Hay un día de mi trabajo que me gusta especialmente: porque me devuelve intacto al niño que fui, todas esas Navidades pasadas que conforman mi retablo personal de la Navidad, con su carga imprescindible de nostalgias y anhelos. Ese día es el 5 de enero, con su trajín de compañeros que preparan barbas y pelucas y coronas para los Santos Reyes, con el goteo de niños vestidos de pajes que acuden a la tarde a los patios renacentistas para esperar la llegada de los Reyes a los que acompañarán en la magna cabalgata, con las colas larguísimas y pacientes de niños que aprietan las manos de sus padres esperando que los Reyes los cojan en brazos para escuchar lo que quieren que dejen en sus zapatos, con el tránsito de carrozas y pasacalles y bandas de tambores y trompetas que conforman el séquito real... Este día, esta tarde de la Cabalgata de Reyes, reinventan las viejas Navidades de la infancia y devuelven a mi corazón una esperanza, una ilusión desvaída, que sólo es posible, en este trabajo, si se hace abstracción de todos los otros días del año, que son los días en los que no se trabaja para los niños, para la felicidad y la sonrisa de los niños, sino para los adultos y sus miserias.
HASTA SAN ANTÓN...
Y en lo alto del personal retablo de nuestras Navidades —con su carga de añoranzas infantiles y con esa satisfacción profesional del 5 de enero de cada año de la madurez—, el medallón dorado del viejo refrán popular: «hasta San Antón, Pascuas son». La memoria hilvana todos los viejos recuerdos y las vivencias nuevas, todas las piezas encajadas para dar forma a un espíritu de la Navidad y se descubre alargando, con plena legitimidad, hasta la noche del 16 de enero, víspera del día de San Antón, el sabor macizo de los mantecados y los mazapanes, los juegos y las lecturas con lo que trajeron los Reyes. Porque hasta San Antón, sigue siendo, de algún modo, Pascua de Navidad...

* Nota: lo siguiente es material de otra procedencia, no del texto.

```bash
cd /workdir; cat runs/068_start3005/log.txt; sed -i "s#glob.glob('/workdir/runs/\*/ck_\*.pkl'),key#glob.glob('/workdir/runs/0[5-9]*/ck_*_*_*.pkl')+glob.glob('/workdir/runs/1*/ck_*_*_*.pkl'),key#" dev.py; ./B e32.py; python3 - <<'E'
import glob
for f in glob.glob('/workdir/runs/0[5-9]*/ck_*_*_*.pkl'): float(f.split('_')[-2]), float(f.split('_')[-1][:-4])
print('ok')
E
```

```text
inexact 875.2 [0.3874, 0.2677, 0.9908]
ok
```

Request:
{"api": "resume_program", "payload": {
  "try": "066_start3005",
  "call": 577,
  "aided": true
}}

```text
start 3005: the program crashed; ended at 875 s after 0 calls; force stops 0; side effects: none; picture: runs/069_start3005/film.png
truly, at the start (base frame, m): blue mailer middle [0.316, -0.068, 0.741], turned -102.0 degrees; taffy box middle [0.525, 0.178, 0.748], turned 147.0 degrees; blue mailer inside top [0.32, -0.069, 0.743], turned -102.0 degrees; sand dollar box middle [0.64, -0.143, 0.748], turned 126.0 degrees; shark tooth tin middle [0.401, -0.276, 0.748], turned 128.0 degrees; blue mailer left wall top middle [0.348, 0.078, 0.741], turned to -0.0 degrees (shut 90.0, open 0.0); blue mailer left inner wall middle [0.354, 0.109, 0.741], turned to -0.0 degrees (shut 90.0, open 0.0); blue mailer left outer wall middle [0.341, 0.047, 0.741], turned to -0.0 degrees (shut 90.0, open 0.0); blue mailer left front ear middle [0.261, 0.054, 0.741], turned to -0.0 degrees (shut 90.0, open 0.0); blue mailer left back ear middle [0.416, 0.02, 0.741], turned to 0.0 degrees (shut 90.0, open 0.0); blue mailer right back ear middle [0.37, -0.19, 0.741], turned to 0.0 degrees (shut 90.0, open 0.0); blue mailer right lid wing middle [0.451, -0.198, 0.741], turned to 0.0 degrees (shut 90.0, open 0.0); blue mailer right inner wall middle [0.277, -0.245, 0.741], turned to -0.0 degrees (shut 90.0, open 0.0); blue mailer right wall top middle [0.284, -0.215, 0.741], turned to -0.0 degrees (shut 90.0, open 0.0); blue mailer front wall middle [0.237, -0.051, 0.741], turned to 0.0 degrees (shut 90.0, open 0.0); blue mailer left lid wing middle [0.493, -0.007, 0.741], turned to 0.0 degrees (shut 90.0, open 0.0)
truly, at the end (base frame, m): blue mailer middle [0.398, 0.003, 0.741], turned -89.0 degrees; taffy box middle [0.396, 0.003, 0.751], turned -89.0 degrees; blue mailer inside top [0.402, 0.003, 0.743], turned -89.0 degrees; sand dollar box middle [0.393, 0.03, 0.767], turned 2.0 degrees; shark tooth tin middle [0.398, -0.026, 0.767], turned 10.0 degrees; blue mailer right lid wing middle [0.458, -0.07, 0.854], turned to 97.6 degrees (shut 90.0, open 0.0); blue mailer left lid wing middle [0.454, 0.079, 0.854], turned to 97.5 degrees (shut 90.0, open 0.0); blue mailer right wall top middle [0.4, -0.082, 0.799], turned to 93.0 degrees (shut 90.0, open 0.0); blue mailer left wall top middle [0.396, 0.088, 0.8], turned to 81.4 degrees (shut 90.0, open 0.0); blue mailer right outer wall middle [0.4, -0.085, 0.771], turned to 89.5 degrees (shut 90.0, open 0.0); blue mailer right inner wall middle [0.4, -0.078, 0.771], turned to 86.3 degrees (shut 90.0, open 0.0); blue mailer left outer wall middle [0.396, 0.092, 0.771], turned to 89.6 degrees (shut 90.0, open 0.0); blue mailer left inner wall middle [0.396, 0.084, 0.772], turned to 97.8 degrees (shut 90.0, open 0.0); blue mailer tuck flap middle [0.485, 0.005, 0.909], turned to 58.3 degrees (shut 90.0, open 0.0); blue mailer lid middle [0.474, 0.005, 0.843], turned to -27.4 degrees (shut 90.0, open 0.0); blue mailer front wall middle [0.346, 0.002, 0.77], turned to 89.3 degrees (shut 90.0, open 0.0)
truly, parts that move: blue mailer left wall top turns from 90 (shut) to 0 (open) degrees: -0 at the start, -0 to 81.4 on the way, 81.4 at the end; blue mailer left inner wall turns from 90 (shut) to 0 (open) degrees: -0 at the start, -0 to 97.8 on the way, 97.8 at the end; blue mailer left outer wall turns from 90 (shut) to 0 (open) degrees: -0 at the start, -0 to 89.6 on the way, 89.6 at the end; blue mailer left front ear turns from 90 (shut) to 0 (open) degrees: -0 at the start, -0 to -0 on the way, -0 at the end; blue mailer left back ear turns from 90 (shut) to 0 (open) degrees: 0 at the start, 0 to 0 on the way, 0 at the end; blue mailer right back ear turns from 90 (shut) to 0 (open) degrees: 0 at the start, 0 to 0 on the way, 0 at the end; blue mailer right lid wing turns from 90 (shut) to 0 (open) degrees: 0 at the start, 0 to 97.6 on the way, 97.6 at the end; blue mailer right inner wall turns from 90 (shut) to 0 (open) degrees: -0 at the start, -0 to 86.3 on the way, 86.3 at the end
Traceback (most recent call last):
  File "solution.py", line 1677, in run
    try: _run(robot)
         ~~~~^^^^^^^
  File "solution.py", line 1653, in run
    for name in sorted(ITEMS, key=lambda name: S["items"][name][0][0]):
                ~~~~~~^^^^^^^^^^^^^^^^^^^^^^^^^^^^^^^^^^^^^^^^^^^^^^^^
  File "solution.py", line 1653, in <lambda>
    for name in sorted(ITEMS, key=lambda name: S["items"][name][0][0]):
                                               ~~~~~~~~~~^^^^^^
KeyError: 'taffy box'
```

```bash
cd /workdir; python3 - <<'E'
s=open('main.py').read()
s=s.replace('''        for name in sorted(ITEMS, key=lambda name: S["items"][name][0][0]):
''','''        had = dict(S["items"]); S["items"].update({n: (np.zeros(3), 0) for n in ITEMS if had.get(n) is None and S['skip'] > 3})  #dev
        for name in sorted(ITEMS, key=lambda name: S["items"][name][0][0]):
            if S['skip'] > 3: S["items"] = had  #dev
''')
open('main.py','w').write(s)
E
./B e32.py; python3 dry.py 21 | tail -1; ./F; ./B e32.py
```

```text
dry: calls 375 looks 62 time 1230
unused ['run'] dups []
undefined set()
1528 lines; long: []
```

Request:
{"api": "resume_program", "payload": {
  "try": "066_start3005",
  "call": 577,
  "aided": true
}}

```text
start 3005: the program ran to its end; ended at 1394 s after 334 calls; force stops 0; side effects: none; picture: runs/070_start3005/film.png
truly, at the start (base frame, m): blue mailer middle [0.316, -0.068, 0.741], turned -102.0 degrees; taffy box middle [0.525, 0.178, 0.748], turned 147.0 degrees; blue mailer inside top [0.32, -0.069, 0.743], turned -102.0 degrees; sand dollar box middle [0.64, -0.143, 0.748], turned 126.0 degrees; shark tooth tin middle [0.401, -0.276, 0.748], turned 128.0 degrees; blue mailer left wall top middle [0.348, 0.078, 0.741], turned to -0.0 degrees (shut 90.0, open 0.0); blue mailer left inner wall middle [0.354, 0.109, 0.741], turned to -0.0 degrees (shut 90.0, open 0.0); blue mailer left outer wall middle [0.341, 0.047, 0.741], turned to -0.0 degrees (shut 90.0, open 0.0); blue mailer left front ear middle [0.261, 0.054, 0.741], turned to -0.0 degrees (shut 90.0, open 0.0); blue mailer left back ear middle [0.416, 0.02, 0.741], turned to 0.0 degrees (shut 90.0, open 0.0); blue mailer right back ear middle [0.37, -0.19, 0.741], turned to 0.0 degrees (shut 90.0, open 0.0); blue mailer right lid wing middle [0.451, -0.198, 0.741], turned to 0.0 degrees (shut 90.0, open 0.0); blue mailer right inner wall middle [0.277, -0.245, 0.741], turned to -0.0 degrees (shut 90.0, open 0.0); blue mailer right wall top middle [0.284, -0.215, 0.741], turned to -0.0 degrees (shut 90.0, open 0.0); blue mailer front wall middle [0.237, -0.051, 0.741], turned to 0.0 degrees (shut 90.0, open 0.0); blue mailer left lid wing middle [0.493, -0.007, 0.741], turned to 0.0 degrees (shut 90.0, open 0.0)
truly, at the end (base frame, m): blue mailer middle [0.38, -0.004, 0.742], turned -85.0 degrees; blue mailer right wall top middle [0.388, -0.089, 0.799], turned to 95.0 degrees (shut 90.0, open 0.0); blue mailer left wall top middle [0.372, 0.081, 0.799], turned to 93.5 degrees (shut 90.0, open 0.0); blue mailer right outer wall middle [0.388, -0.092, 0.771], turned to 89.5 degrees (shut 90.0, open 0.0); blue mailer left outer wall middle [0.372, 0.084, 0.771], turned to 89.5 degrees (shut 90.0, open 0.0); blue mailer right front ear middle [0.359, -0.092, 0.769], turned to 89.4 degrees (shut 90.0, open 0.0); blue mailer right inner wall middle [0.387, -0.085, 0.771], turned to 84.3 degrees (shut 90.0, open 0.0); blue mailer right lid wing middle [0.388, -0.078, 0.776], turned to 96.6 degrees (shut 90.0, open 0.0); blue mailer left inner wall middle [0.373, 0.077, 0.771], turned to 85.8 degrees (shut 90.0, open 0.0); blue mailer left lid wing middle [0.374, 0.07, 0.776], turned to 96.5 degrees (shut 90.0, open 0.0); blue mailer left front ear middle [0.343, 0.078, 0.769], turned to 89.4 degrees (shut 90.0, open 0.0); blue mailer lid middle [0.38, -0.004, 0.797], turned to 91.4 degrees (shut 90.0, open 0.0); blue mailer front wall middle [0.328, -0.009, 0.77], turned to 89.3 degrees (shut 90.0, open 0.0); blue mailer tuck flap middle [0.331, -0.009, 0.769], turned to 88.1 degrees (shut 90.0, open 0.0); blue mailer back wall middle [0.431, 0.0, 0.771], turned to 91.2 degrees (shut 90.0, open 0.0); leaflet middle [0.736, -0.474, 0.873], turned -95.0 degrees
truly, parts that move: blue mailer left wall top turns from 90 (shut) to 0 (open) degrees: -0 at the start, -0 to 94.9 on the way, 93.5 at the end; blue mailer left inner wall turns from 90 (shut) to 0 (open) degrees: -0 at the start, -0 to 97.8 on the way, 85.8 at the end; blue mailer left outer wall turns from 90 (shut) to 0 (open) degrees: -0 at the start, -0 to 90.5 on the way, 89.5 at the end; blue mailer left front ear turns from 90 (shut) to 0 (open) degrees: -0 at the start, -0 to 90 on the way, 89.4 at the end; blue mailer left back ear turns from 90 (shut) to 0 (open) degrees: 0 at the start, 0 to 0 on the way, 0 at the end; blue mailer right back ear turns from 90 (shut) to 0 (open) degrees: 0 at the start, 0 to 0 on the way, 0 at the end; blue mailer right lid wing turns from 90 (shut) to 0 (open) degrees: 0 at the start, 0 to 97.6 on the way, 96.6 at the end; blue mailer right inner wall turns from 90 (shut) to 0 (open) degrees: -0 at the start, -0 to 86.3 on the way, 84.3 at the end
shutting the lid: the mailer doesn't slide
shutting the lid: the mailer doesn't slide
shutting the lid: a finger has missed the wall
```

¿Cuándo acaba la Navidad, cuándo acaba nuestra Navidad? Cuando en las plazas arden las ramas de olivo y se cenan churros y chocolate. La Navidad no empieza cuando decretan las grandes superficies sino cuando cantan los Niños de San Ildefonso, y no termina cuando los comerciantes bombardean con las rebajas sino con los fuegos de San Antón.